MERTOYUDAN, JENDELA – Pada hari Kamis (24/7) hingga Jumat (25/7), para pengurus OSIS (Organisasi Seminari Intra Seminaris) Ekalaya Seminari Menengah Mertoyudan semester 1 mengikuti Latihan Dasar Kepemimpinan (LDK). Tema LDK yang diangkat adalah “Berjalan Bersama Yang Lemah”, tema ini dipilih dengan harapan agar setiap pribadi pengurus OSIS menjadi pemimpin yang memiliki rasa empati akan keprihatinan warga komunitas Seminari Menengah Mertoyudan.
Pada hari Kamis, para seminaris memulai kegiatan LDK dengan dibagi menjadi beberapa kelompok besar dan kecil.

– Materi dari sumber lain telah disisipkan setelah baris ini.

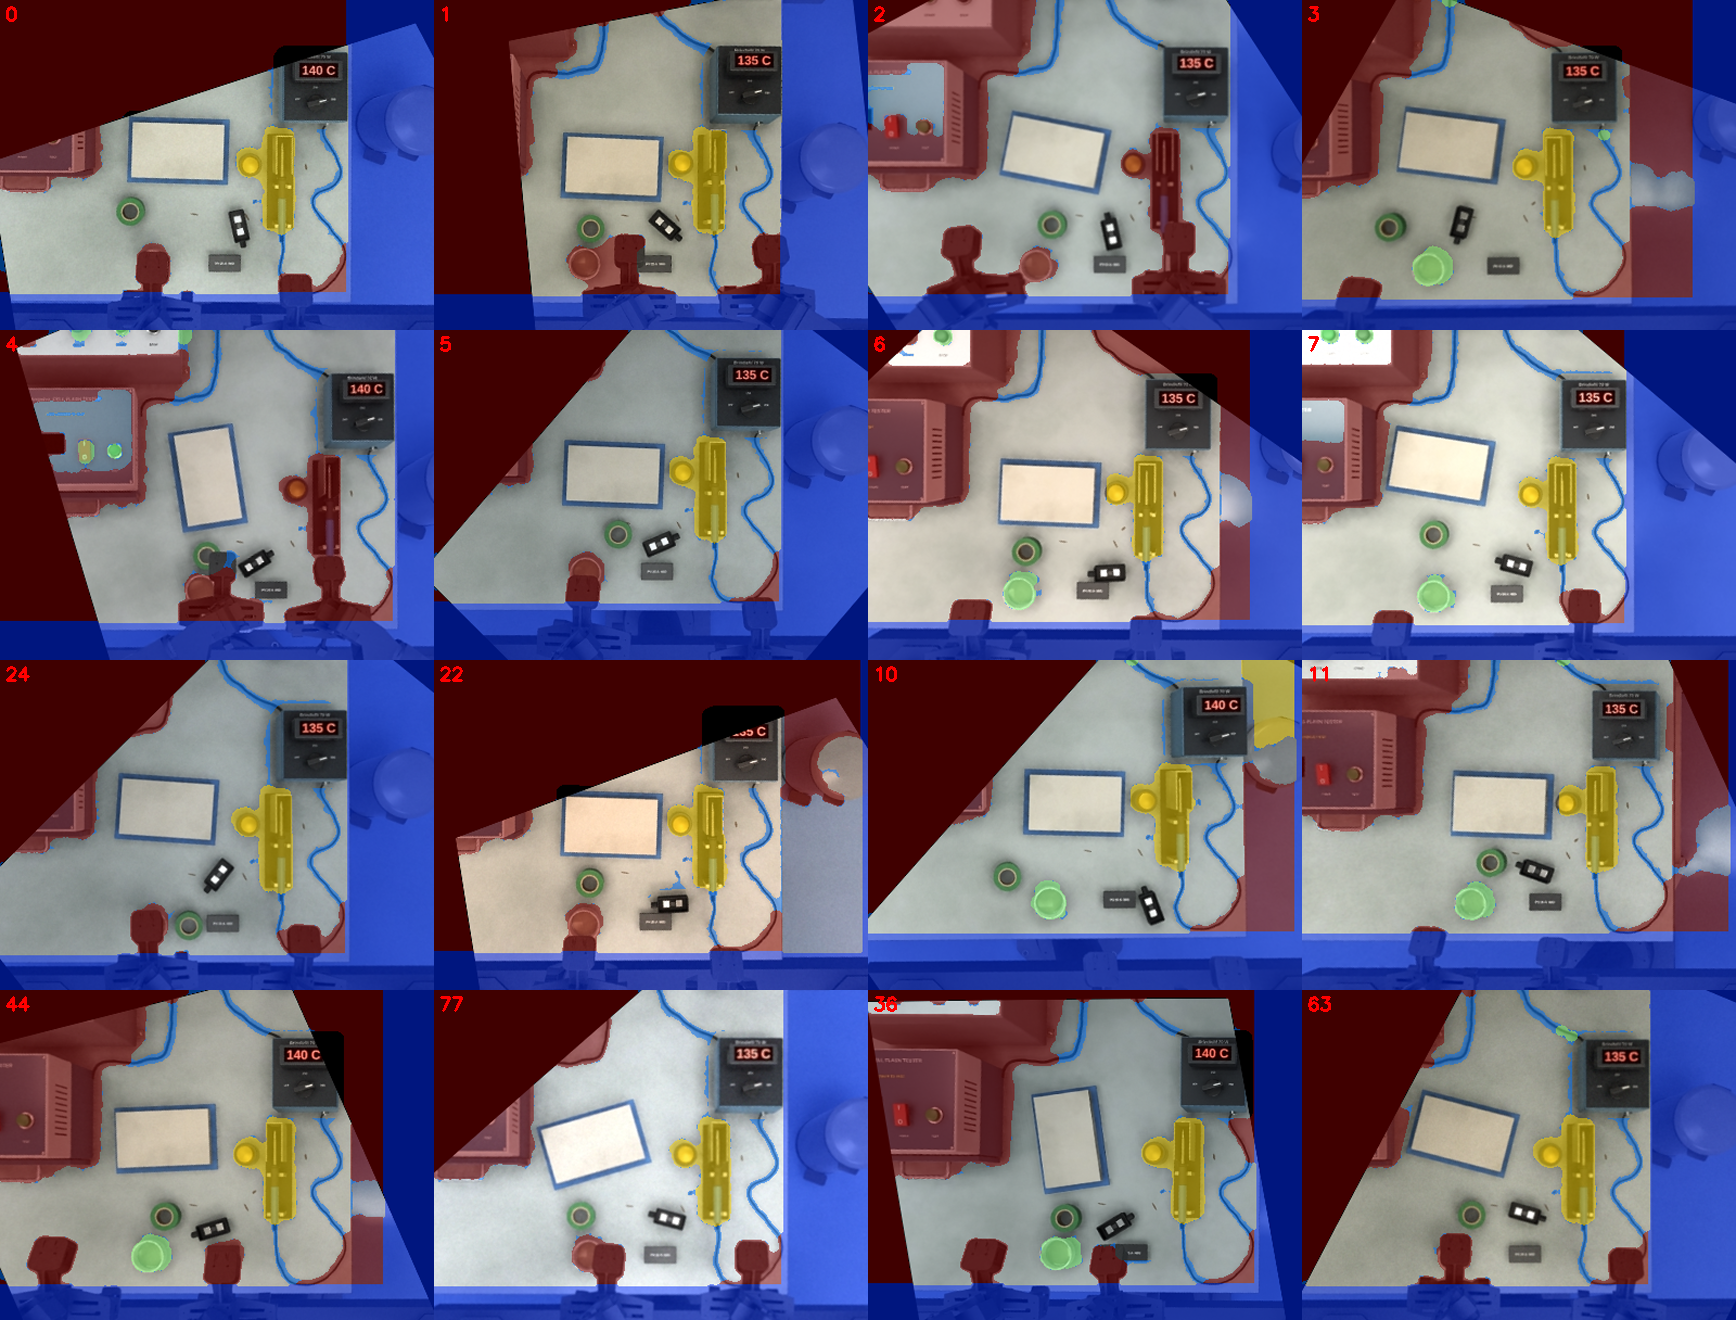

Ada yang mendapat bagian mencari pekerjaan di pasar Rejowinangun dan Gotong Royong, bekerja di TPA, pemulung sampah, dan Bang Jo atau berjualan koran di lampu lalu lintas perempatan Artos.
“Saya bekerja di tempat pembuangan sampah yang berada di pasar Rejowinangun dengan beberapa teman – teman lainnya. Awalnya, saya merasa jijik dengan tumpukan sampah organik dan bau busuk yang menyengat. Meski begitu, hal ini menjadi tantangan bagi saya untuk mau merasakan pekerjaan orang-orang kecil,” ujar Rendra selaku Sekretaris OSIS Ekalaya.
Pada hari Jumat, para pengurus OSIS mengikuti kegiatan pengendapan LDK dan programasi OSIS di setiap kebidelan. Dalam berjalannya kegiatan tersebut, para pengurus OSIS Ekalaya didampingi para guru di Seminari, yakni Pak Anton, Pak Sulis, dan Bu Indri. “Saya berharap dapat mengintegrasi nilai siap melayani dan siap dalam setiap tugas yang saya emban. Hal ini menjadi bentuk penerapan nilai dari kegiatan LDK sepanjang dua hari ini,” ujar Rohfel selaku Bidel Paramenta OSIS Ekalaya. (DPJ)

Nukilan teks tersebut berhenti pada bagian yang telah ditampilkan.